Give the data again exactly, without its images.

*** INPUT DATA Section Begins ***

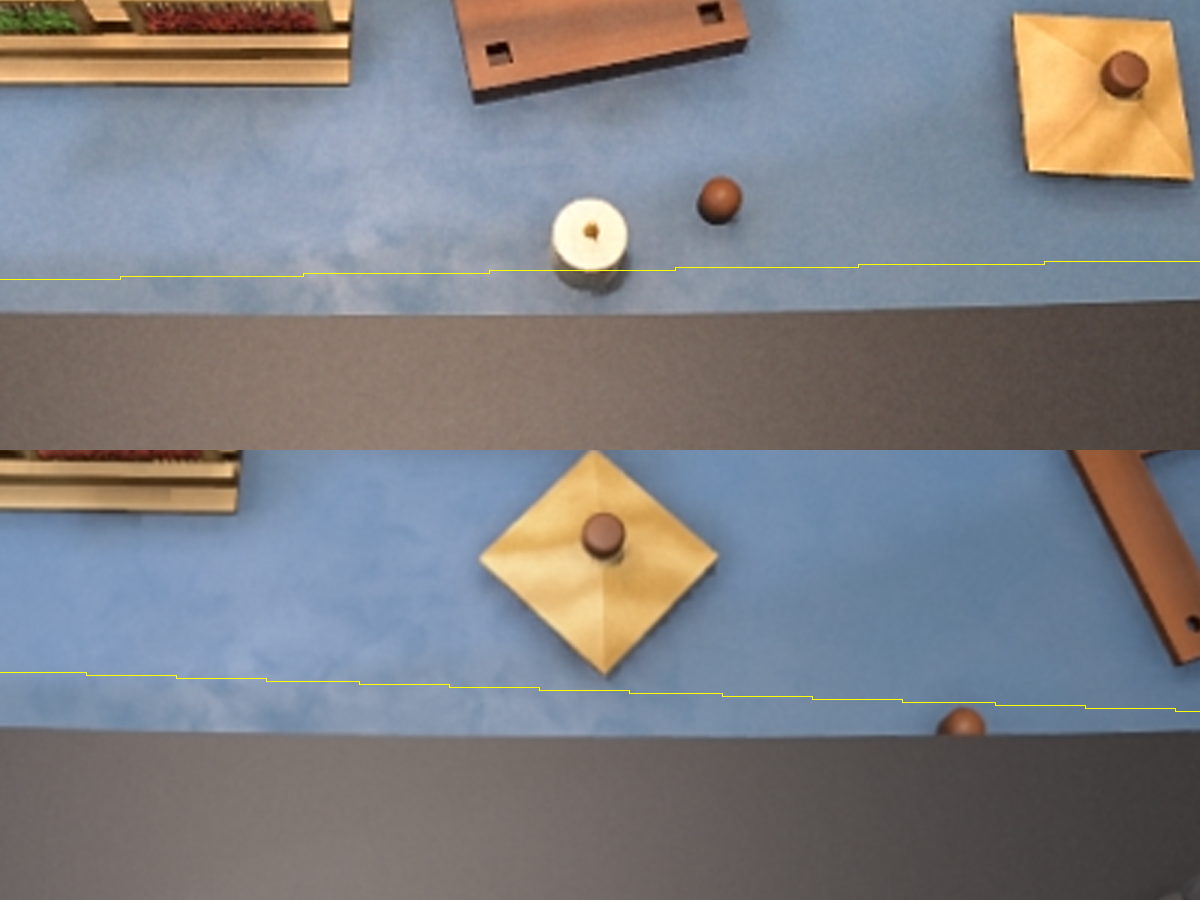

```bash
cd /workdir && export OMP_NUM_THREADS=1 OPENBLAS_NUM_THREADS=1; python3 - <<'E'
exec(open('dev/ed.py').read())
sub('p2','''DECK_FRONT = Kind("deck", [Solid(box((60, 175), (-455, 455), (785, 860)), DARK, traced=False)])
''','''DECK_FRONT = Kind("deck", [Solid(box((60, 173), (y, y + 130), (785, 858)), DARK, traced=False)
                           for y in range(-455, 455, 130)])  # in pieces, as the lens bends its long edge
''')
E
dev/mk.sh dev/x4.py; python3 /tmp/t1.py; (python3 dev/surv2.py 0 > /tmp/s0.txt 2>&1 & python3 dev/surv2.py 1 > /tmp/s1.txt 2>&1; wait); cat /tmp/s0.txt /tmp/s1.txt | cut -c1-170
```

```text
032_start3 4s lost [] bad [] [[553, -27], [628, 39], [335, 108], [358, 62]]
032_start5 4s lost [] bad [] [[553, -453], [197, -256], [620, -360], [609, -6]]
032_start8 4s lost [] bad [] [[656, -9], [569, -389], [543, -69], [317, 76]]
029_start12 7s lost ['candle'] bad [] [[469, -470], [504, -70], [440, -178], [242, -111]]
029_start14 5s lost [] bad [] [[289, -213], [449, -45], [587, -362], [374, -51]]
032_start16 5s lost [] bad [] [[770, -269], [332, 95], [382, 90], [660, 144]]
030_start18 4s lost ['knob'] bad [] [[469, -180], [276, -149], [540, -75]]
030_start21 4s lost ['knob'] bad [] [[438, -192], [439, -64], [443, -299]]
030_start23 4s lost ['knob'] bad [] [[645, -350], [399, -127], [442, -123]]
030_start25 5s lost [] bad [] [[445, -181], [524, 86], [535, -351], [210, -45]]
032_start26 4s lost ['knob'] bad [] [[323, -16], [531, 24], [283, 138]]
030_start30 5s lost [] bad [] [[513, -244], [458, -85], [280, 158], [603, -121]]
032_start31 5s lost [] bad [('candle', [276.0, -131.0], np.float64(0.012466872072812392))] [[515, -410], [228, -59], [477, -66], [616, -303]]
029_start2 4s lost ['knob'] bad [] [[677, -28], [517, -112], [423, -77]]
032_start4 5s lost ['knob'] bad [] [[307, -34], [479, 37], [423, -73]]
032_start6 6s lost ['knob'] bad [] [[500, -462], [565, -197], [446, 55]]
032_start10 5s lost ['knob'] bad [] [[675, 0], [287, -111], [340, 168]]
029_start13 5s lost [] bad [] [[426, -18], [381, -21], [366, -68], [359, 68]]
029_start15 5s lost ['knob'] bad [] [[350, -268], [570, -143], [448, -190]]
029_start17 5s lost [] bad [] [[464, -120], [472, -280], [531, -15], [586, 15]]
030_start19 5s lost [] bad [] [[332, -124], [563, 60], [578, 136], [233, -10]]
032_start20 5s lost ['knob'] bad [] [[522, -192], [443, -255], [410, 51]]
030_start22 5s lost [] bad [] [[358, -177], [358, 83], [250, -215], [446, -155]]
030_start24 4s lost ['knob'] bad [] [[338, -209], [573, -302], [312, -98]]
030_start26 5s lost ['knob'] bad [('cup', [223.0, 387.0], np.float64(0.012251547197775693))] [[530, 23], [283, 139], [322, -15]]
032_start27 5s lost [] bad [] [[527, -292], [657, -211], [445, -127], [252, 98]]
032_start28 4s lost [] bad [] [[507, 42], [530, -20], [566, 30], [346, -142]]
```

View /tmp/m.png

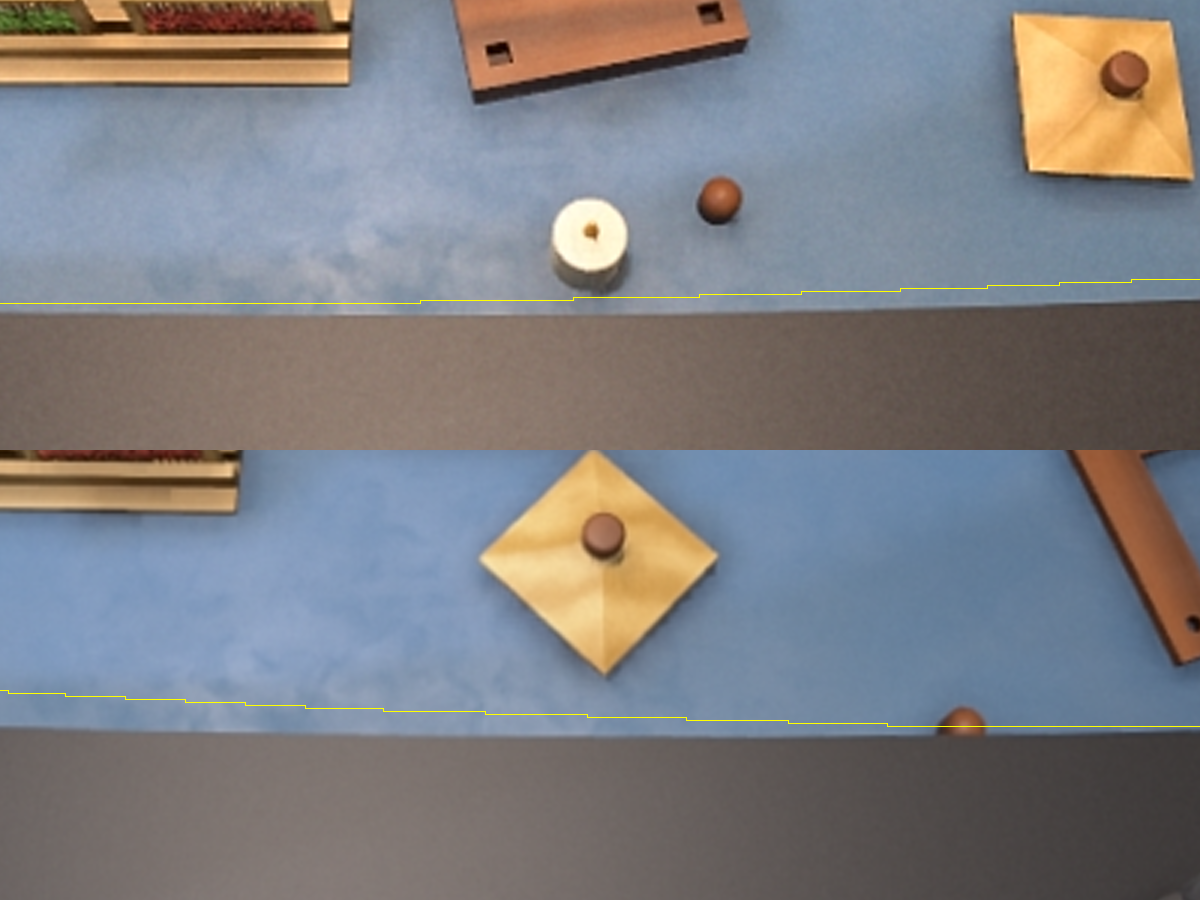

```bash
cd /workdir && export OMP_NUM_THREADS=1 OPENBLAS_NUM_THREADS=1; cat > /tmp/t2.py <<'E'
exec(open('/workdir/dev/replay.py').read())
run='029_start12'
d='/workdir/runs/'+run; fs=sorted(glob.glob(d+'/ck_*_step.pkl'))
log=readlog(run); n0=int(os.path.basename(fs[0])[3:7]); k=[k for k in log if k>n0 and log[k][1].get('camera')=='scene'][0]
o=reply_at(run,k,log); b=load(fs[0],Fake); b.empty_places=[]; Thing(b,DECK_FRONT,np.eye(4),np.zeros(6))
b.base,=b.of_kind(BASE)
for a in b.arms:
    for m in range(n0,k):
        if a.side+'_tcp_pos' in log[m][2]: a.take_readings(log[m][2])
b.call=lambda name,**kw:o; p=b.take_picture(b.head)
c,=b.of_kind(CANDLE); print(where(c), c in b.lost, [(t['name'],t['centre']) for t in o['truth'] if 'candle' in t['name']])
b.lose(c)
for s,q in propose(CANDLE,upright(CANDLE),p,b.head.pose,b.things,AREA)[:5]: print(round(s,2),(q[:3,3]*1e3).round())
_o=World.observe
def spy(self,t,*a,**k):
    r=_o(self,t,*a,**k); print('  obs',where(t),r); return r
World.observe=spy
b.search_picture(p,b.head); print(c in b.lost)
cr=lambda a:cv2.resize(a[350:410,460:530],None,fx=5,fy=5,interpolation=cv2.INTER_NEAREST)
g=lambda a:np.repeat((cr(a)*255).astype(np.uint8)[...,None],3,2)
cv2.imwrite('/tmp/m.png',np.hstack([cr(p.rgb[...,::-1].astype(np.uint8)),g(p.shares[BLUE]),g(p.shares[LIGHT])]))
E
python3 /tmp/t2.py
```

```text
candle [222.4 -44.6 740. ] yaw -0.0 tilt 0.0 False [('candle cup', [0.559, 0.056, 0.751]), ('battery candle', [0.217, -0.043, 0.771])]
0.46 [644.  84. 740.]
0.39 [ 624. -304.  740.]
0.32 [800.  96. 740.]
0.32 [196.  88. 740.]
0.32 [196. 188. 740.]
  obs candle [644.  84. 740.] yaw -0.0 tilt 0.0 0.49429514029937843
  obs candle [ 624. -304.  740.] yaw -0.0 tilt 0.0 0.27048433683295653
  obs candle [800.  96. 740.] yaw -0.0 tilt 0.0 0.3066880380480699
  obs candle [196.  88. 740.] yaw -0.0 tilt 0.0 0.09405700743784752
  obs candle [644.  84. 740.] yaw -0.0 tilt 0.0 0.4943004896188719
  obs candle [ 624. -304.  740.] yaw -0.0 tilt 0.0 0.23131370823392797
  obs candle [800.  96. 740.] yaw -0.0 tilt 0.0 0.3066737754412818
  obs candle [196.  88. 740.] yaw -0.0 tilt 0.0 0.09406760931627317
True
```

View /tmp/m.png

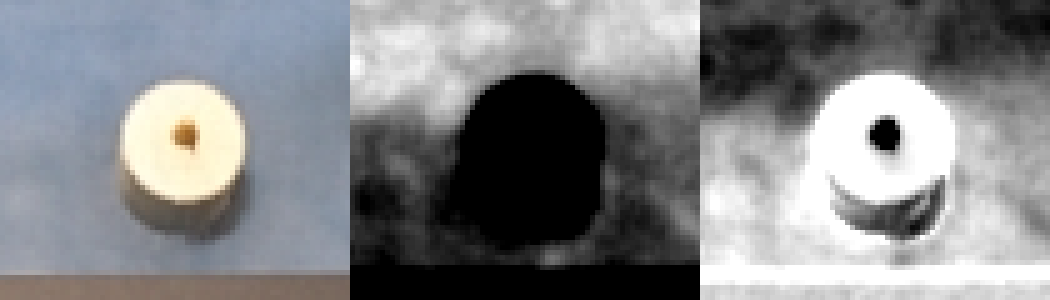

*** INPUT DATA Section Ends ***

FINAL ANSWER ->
```bash
cd /workdir && export OMP_NUM_THREADS=1 OPENBLAS_NUM_THREADS=1; python3 - <<'E'
exec(open('dev/ed.py').read())
sub('p2','''DECK_FRONT = Kind("deck", [Solid(box((60, 175), (-455, 455), (785, 860)), DARK, traced=False)])
''','''DECK_FRONT = Kind("deck", [Solid(box((60, 173), (y, y + 130), (785, 858)), DARK, traced=False)
                           for y in range(-455, 455, 130)])  # in pieces, as the lens bends its long edge
''')
E
dev/mk.sh dev/x4.py; python3 /tmp/t1.py; (python3 dev/surv2.py 0 > /tmp/s0.txt 2>&1 & python3 dev/surv2.py 1 > /tmp/s1.txt 2>&1; wait); cat /tmp/s0.txt /tmp/s1.txt | cut -c1-170
```

```text
032_start3 4s lost [] bad [] [[553, -27], [628, 39], [335, 108], [358, 62]]
032_start5 4s lost [] bad [] [[553, -453], [197, -256], [620, -360], [609, -6]]
032_start8 4s lost [] bad [] [[656, -9], [569, -389], [543, -69], [317, 76]]
029_start12 7s lost ['candle'] bad [] [[469, -470], [504, -70], [440, -178], [242, -111]]
029_start14 5s lost [] bad [] [[289, -213], [449, -45], [587, -362], [374, -51]]
032_start16 5s lost [] bad [] [[770, -269], [332, 95], [382, 90], [660, 144]]
030_start18 4s lost ['knob'] bad [] [[469, -180], [276, -149], [540, -75]]
030_start21 4s lost ['knob'] bad [] [[438, -192], [439, -64], [443, -299]]
030_start23 4s lost ['knob'] bad [] [[645, -350], [399, -127], [442, -123]]
030_start25 5s lost [] bad [] [[445, -181], [524, 86], [535, -351], [210, -45]]
032_start26 4s lost ['knob'] bad [] [[323, -16], [531, 24], [283, 138]]
030_start30 5s lost [] bad [] [[513, -244], [458, -85], [280, 158], [603, -121]]
032_start31 5s lost [] bad [('candle', [276.0, -131.0], np.float64(0.012466872072812392))] [[515, -410], [228, -59], [477, -66], [616, -303]]
029_start2 4s lost ['knob'] bad [] [[677, -28], [517, -112], [423, -77]]
032_start4 5s lost ['knob'] bad [] [[307, -34], [479, 37], [423, -73]]
032_start6 6s lost ['knob'] bad [] [[500, -462], [565, -197], [446, 55]]
032_start10 5s lost ['knob'] bad [] [[675, 0], [287, -111], [340, 168]]
029_start13 5s lost [] bad [] [[426, -18], [381, -21], [366, -68], [359, 68]]
029_start15 5s lost ['knob'] bad [] [[350, -268], [570, -143], [448, -190]]
029_start17 5s lost [] bad [] [[464, -120], [472, -280], [531, -15], [586, 15]]
030_start19 5s lost [] bad [] [[332, -124], [563, 60], [578, 136], [233, -10]]
032_start20 5s lost ['knob'] bad [] [[522, -192], [443, -255], [410, 51]]
030_start22 5s lost [] bad [] [[358, -177], [358, 83], [250, -215], [446, -155]]
030_start24 4s lost ['knob'] bad [] [[338, -209], [573, -302], [312, -98]]
030_start26 5s lost ['knob'] bad [('cup', [223.0, 387.0], np.float64(0.012251547197775693))] [[530, 23], [283, 139], [322, -15]]
032_start27 5s lost [] bad [] [[527, -292], [657, -211], [445, -127], [252, 98]]
032_start28 4s lost [] bad [] [[507, 42], [530, -20], [566, 30], [346, -142]]
```

View /tmp/m.png


```bash
cd /workdir && export OMP_NUM_THREADS=1 OPENBLAS_NUM_THREADS=1; cat > /tmp/t2.py <<'E'
exec(open('/workdir/dev/replay.py').read())
run='029_start12'
d='/workdir/runs/'+run; fs=sorted(glob.glob(d+'/ck_*_step.pkl'))
log=readlog(run); n0=int(os.path.basename(fs[0])[3:7]); k=[k for k in log if k>n0 and log[k][1].get('camera')=='scene'][0]
o=reply_at(run,k,log); b=load(fs[0],Fake); b.empty_places=[]; Thing(b,DECK_FRONT,np.eye(4),np.zeros(6))
b.base,=b.of_kind(BASE)
for a in b.arms:
    for m in range(n0,k):
        if a.side+'_tcp_pos' in log[m][2]: a.take_readings(log[m][2])
b.call=lambda name,**kw:o; p=b.take_picture(b.head)
c,=b.of_kind(CANDLE); print(where(c), c in b.lost, [(t['name'],t['centre']) for t in o['truth'] if 'candle' in t['name']])
b.lose(c)
for s,q in propose(CANDLE,upright(CANDLE),p,b.head.pose,b.things,AREA)[:5]: print(round(s,2),(q[:3,3]*1e3).round())
_o=World.observe
def spy(self,t,*a,**k):
    r=_o(self,t,*a,**k); print('  obs',where(t),r); return r
World.observe=spy
b.search_picture(p,b.head); print(c in b.lost)
cr=lambda a:cv2.resize(a[350:410,460:530],None,fx=5,fy=5,interpolation=cv2.INTER_NEAREST)
g=lambda a:np.repeat((cr(a)*255).astype(np.uint8)[...,None],3,2)
cv2.imwrite('/tmp/m.png',np.hstack([cr(p.rgb[...,::-1].astype(np.uint8)),g(p.shares[BLUE]),g(p.shares[LIGHT])]))
E
python3 /tmp/t2.py
```

```text
candle [222.4 -44.6 740. ] yaw -0.0 tilt 0.0 False [('candle cup', [0.559, 0.056, 0.751]), ('battery candle', [0.217, -0.043, 0.771])]
0.46 [644.  84. 740.]
0.39 [ 624. -304.  740.]
0.32 [800.  96. 740.]
0.32 [196.  88. 740.]
0.32 [196. 188. 740.]
  obs candle [644.  84. 740.] yaw -0.0 tilt 0.0 0.49429514029937843
  obs candle [ 624. -304.  740.] yaw -0.0 tilt 0.0 0.27048433683295653
  obs candle [800.  96. 740.] yaw -0.0 tilt 0.0 0.3066880380480699
  obs candle [196.  88. 740.] yaw -0.0 tilt 0.0 0.09405700743784752
  obs candle [644.  84. 740.] yaw -0.0 tilt 0.0 0.4943004896188719
  obs candle [ 624. -304.  740.] yaw -0.0 tilt 0.0 0.23131370823392797
  obs candle [800.  96. 740.] yaw -0.0 tilt 0.0 0.3066737754412818
  obs candle [196.  88. 740.] yaw -0.0 tilt 0.0 0.09406760931627317
True
```

View /tmp/m.png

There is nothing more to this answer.